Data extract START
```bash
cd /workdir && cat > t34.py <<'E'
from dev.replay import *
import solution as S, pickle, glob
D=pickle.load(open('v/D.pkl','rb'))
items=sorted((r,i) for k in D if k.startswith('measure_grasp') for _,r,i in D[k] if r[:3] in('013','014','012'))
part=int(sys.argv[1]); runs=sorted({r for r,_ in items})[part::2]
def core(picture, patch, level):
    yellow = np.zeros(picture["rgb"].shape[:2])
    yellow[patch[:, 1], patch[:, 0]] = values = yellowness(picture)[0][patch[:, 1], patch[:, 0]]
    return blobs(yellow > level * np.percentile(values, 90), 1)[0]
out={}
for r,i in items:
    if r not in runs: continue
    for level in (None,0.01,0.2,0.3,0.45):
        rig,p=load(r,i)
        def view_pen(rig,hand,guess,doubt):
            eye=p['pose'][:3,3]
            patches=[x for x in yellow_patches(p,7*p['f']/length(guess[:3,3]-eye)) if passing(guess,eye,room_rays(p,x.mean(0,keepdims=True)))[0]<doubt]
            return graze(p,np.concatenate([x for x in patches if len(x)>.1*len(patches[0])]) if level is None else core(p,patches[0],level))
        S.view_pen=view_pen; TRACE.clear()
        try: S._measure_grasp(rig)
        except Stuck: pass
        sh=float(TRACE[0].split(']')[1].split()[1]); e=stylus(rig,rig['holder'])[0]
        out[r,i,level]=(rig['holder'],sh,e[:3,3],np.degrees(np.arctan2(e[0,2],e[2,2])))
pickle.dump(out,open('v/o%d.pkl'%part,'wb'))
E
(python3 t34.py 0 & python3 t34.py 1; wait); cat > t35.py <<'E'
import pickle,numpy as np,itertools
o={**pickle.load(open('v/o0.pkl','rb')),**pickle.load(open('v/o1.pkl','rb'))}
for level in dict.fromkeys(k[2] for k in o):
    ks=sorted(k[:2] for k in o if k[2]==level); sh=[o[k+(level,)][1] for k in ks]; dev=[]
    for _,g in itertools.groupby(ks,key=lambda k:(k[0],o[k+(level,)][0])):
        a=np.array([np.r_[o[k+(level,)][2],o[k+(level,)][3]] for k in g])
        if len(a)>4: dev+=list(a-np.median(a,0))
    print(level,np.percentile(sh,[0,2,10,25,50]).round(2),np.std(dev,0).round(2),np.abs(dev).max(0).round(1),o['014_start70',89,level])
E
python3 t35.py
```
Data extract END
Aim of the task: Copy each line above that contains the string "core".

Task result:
def core(picture, patch, level):
            return graze(p,np.concatenate([x for x in patches if len(x)>.1*len(patches[0])]) if level is None else core(p,patches[0],level))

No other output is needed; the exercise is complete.